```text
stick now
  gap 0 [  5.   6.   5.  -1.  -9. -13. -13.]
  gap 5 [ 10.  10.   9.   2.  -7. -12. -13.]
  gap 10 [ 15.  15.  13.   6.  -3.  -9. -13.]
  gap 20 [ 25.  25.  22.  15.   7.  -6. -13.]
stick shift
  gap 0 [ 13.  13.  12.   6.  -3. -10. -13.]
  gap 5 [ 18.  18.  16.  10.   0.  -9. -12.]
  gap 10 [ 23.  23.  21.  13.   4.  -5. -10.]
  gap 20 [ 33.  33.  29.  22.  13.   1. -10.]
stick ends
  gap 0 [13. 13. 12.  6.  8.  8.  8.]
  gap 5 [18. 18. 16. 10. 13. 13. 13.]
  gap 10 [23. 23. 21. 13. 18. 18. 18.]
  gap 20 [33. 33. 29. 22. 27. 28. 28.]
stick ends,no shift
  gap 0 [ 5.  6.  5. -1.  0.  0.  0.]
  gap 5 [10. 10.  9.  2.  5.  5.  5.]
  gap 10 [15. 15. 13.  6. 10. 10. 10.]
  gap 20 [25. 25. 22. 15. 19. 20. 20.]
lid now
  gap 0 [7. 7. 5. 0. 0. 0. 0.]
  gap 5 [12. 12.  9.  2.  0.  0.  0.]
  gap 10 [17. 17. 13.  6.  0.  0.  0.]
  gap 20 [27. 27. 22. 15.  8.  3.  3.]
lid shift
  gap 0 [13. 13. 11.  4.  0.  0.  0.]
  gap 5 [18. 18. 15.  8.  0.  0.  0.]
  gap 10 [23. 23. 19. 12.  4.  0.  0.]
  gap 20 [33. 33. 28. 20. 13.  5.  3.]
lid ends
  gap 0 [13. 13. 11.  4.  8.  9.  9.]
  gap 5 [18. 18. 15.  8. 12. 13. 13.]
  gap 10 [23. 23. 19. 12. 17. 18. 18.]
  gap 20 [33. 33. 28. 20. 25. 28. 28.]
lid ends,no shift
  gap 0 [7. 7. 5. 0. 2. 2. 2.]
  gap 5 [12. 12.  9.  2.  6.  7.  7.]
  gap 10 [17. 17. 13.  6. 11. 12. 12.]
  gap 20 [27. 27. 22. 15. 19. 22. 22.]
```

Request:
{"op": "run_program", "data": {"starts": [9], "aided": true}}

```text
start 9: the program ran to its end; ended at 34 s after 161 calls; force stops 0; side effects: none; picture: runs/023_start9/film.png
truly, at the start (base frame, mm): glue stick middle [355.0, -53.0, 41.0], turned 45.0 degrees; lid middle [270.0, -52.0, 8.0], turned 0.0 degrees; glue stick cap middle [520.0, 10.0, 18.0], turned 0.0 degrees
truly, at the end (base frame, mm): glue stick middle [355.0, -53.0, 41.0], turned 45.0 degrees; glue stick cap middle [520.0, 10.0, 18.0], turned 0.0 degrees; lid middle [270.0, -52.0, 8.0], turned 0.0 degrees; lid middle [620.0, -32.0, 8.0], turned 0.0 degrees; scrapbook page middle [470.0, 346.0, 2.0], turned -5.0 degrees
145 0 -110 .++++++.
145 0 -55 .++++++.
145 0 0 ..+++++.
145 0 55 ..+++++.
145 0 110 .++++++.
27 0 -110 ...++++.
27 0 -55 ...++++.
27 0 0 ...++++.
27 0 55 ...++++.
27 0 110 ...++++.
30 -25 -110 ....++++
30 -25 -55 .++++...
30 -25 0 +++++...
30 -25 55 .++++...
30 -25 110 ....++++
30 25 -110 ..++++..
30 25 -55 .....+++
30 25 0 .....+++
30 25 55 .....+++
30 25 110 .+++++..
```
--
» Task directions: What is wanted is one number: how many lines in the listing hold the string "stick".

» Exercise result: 6